Things to Celebrate May the 4th Be With You…That You Shouldn't Do at Work

* it’s technically May the 6th but know you’re still marathoning Mandolorian
1. Don’t stick cinnamon rolls to either side of your head. Let's face it, not everyone can have that luscious wig they threw on Carrie fisher. But if you come in wearing breakfast pastries over your ears not only will your bosses wonder about your sanity, your coworkers will be annoyed that you didn't bring them any. Plus, you'll attract ants.

2. Just because you're wearing a robe-like white dress without a bra, you are not automatically a princess.
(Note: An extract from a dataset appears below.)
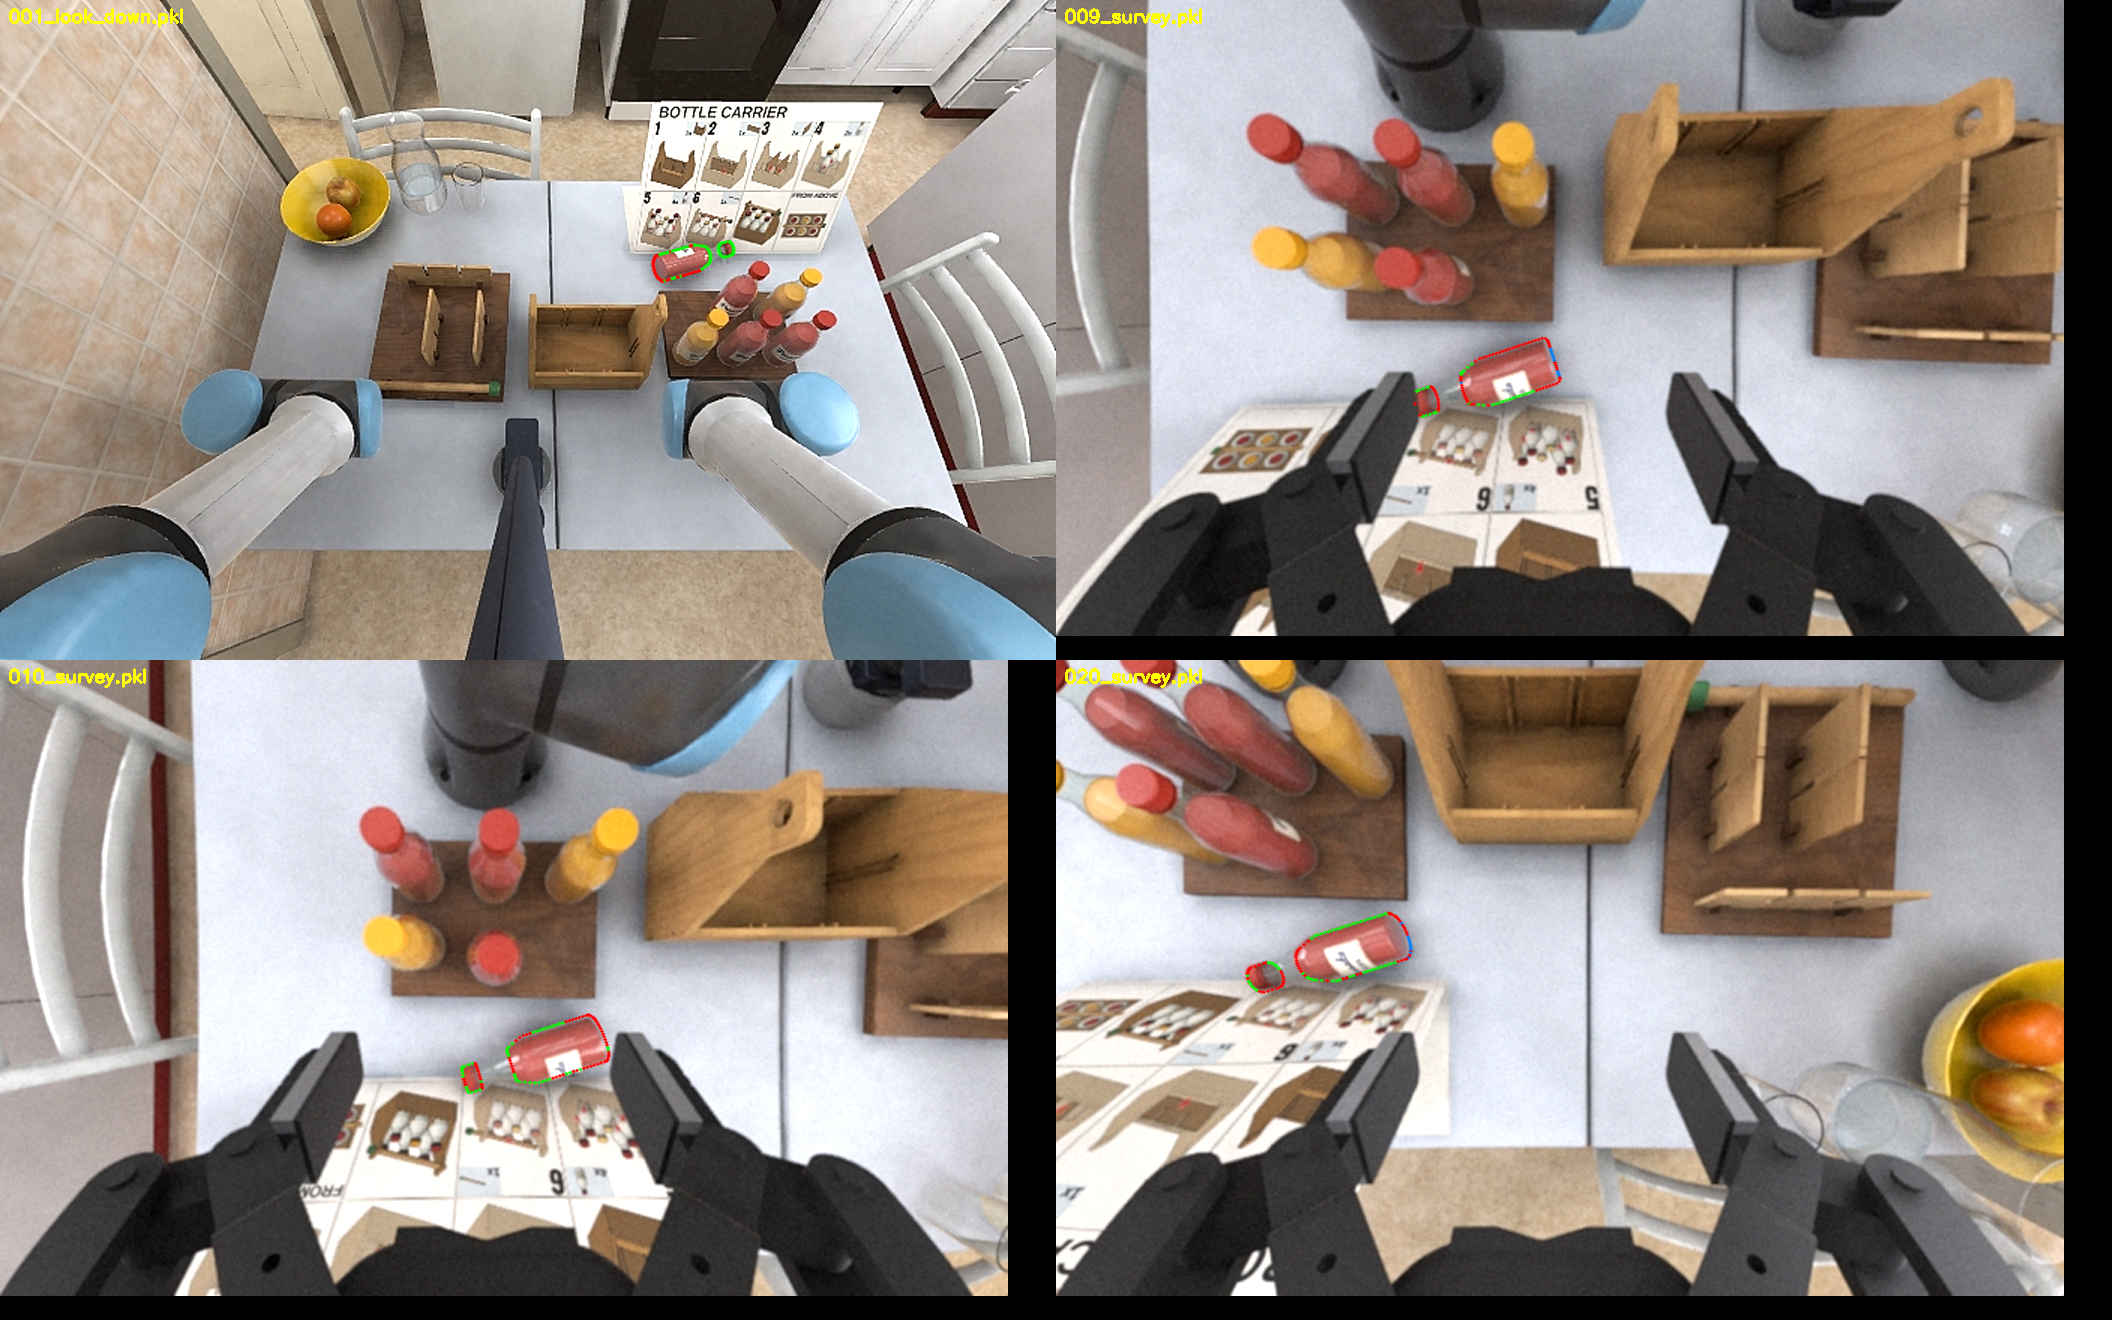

Stop trying to put medals on the big hairy guy in the next cubicle.

3. Searching through the art installation rock garden for Kyber crystal will not be taken with a grain of salt by office security. I'm pretty sure this is the workplace equivalent of digging through a fountain for pennies. Security won't understand that you need it for your lightsaber.

4. Don't spend your whole lunch period trying to pick a fight about ending of Rogue One.

5. Don't try to use the Force to throw plastic cutlery at your coworkers

6. When you overhear other people saying that they are not afraid of your boss, don’t go up to them and whisper in a croaking tone, “You will be. You. Will. Be.”

7. Don't tell your supervisor that you sense is great darkness in her/him

8. Don't announce to everyone that you are going to use the restroom by loudly humming the Imperial March 

9. When you steal someone else's yogurt from the fridge and they catch you, don't declare that you are a smuggler and it's what you do, sweetheart. If they question you further, don't then additionally declare that you are only there to get paid.

10. Don't fill out reports while muttering under your breath, “I am one with the force. The force is one with me.”

11. Every time the copy machine acts up, don't start pleading with it by using the words, “Droid please!”

12. Don't tell people to get out of your cubicle by singing the Bea Arthur song from the Christmas special.

13. Don't find your coworkers service dog and try to explain to it what a helmet is (or ask it to raise your orphaned children if you are ever killed upon Endor).

14. Don't reply to every piece of office gossip with, “Nooooo! That's not true! That's impossible!”

15.  And finally when your boss tells you that you have been fired for your strange shenanigans, don't tell them that if they strike you down it will only make you more powerful.